Mais que se passe-t-il en Bourse? L'interview d'un patron et le titre s'envole. Une recommandation à l'achat, idem, surtout s'il s'agit d'une petite valeur subitement redécouverte. Le petit jeu devient non pas de savoir si la tendance haussière va continuer mais quelle sera la prochaine valeur qui flambera comme un feu de paille.

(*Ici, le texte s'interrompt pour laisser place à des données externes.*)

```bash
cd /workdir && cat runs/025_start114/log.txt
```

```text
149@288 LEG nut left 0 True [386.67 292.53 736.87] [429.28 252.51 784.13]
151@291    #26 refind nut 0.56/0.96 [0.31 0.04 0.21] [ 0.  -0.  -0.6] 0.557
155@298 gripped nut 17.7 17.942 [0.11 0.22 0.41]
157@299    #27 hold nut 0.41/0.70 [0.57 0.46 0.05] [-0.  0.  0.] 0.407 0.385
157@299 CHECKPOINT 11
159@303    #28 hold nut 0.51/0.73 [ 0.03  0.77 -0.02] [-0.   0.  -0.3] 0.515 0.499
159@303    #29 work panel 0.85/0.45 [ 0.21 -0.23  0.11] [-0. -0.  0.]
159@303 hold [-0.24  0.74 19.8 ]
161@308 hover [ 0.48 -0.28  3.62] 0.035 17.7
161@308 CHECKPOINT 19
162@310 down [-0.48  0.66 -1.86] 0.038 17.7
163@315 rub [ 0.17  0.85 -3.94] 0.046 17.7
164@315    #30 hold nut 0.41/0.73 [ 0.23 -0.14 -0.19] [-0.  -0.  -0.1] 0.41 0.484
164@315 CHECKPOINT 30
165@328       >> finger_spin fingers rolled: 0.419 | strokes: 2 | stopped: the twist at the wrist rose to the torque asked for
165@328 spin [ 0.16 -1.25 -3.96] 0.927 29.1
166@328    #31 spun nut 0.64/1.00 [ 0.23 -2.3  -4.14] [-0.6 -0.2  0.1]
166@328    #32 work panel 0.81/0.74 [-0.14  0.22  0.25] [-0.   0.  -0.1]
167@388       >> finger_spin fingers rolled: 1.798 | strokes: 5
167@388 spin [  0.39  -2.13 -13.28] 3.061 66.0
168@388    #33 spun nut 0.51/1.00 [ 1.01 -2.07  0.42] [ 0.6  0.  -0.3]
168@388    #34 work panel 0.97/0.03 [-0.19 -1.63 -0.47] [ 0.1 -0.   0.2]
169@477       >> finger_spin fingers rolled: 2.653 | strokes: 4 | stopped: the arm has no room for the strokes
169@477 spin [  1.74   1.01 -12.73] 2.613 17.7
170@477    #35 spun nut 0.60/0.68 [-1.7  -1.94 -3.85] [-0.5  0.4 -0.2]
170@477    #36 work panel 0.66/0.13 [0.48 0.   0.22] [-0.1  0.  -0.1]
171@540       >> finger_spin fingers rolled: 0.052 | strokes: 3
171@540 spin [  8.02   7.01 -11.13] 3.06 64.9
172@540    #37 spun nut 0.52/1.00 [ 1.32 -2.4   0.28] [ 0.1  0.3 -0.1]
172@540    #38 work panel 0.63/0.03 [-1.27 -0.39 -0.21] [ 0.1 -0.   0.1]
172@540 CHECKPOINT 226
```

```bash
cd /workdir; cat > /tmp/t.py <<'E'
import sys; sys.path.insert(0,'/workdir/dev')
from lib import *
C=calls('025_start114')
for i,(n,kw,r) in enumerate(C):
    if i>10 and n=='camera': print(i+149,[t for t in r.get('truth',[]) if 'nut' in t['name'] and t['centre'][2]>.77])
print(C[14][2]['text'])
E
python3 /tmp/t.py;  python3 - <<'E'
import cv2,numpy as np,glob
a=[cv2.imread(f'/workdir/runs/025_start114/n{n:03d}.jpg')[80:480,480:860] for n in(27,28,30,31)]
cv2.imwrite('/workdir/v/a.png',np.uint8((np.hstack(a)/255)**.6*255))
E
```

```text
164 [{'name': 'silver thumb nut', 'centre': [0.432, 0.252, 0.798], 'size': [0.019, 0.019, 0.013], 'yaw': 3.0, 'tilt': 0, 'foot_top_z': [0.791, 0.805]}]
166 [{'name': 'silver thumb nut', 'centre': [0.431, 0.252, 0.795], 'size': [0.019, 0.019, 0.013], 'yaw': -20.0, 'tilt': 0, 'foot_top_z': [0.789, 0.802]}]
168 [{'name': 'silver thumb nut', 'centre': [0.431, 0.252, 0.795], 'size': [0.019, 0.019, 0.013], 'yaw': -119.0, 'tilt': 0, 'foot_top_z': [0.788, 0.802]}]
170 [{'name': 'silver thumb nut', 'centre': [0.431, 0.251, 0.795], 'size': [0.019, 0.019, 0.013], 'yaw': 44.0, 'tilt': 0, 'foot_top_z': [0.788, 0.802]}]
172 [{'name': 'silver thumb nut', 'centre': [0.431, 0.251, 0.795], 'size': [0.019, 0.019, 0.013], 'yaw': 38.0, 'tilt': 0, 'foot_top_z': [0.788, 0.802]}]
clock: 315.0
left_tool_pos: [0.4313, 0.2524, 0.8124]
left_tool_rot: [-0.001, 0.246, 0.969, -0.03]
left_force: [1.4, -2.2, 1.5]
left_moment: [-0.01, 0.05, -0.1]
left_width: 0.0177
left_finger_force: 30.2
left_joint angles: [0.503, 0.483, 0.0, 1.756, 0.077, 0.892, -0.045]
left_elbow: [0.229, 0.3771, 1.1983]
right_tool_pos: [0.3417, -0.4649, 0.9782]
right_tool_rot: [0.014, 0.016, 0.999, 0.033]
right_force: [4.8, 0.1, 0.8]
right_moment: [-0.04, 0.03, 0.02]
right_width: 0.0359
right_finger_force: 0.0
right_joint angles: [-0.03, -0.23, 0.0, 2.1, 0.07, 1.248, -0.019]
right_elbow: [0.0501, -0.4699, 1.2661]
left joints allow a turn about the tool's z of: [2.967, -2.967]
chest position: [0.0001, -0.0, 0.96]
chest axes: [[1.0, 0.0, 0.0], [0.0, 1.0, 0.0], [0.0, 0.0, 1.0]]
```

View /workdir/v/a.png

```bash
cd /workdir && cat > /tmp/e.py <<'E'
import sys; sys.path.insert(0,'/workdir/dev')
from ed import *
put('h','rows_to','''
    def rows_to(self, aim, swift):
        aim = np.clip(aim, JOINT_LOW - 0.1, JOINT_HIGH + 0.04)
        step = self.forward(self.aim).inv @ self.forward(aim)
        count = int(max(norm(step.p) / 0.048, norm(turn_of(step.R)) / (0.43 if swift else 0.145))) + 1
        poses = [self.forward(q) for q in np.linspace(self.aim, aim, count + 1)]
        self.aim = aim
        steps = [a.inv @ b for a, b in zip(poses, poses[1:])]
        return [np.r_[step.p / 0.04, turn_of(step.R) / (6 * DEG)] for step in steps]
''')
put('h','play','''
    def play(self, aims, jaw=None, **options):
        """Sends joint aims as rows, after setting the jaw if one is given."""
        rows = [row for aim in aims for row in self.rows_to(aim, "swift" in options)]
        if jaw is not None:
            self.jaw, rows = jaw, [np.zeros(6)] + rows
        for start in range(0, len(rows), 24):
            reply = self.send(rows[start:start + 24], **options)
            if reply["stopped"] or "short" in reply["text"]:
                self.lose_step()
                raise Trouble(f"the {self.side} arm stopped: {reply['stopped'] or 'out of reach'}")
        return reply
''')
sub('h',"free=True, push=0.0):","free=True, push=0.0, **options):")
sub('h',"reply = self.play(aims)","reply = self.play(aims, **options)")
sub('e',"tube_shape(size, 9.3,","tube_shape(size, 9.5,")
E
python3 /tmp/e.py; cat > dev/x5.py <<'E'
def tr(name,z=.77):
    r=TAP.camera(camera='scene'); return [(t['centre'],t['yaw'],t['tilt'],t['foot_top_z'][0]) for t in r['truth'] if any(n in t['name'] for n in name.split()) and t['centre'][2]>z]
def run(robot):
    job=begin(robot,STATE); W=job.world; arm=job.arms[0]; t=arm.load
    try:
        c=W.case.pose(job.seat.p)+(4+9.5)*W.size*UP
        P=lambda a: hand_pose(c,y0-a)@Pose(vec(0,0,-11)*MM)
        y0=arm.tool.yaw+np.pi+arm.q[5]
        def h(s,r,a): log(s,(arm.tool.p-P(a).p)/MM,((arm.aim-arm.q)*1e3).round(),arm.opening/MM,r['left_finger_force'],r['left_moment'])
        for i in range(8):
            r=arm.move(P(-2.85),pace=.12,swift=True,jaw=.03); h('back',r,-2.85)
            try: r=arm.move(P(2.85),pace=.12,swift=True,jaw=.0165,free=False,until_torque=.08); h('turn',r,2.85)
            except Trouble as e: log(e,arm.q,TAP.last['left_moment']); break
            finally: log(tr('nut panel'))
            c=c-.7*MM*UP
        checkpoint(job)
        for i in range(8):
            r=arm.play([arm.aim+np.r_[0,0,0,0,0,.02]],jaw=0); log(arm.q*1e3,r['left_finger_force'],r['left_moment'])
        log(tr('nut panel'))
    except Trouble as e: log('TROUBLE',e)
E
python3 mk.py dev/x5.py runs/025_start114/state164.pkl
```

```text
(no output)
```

Comme un air de déjà vu.

Rappelez-vous, c'était à la fin des années 1990. Vous achetiez n'importe quoi et ça flambait. N'importe quoi, en effet. Parlez-en aux anciens actionnaires de Lernout & Hauspie ou de Real Software. Ce qui a changé, c'est que le mirage de la "nouvelle économie " n'aveugle plus les investisseurs. Ce qui y ressemble furieusement, c'est qu'ils ne savent plus où placer leurs sous. La Bourse est gonflée comme une baudruche. La tentation est grande, alors, de se tourner d'avance vers certains des anciens accusés: les analystes financiers. Puisqu'ils en savent un peu plus que les autres, ou qu'ils sont supposés tels, peu importe, ils disposent d'un pouvoir d'influence énorme. Plus que les nouvelles règles de contrôle de la CBFA probablement, la réputation des banques qui les emploient fait heureusement barrage à la théorie du grand complot. En attendant, le petit jeu continue. Et si les boursicoteurs prennent des risques, qu'ils n'oublient pas qu'ils devront aussi en assumer les éventuelles conséquences malheureuses. Car dans le fond, la dose de rationalité que leur fournissent les analystes ne leur permet- elle pas tout simplement de laisser libre cours à leurs pulsions d'achat? Des pulsions grégaires. Le tout est de savoir, comme toujours en Bourse, quand quitter la croyance collective à temps. Lavoisier ne disait rien d'autre: "rien ne se crée, rien ne se perd". S'il y a des gagnants, c'est qu'il y aura des perdants, le jour où l'édifice viendra à se fissurer.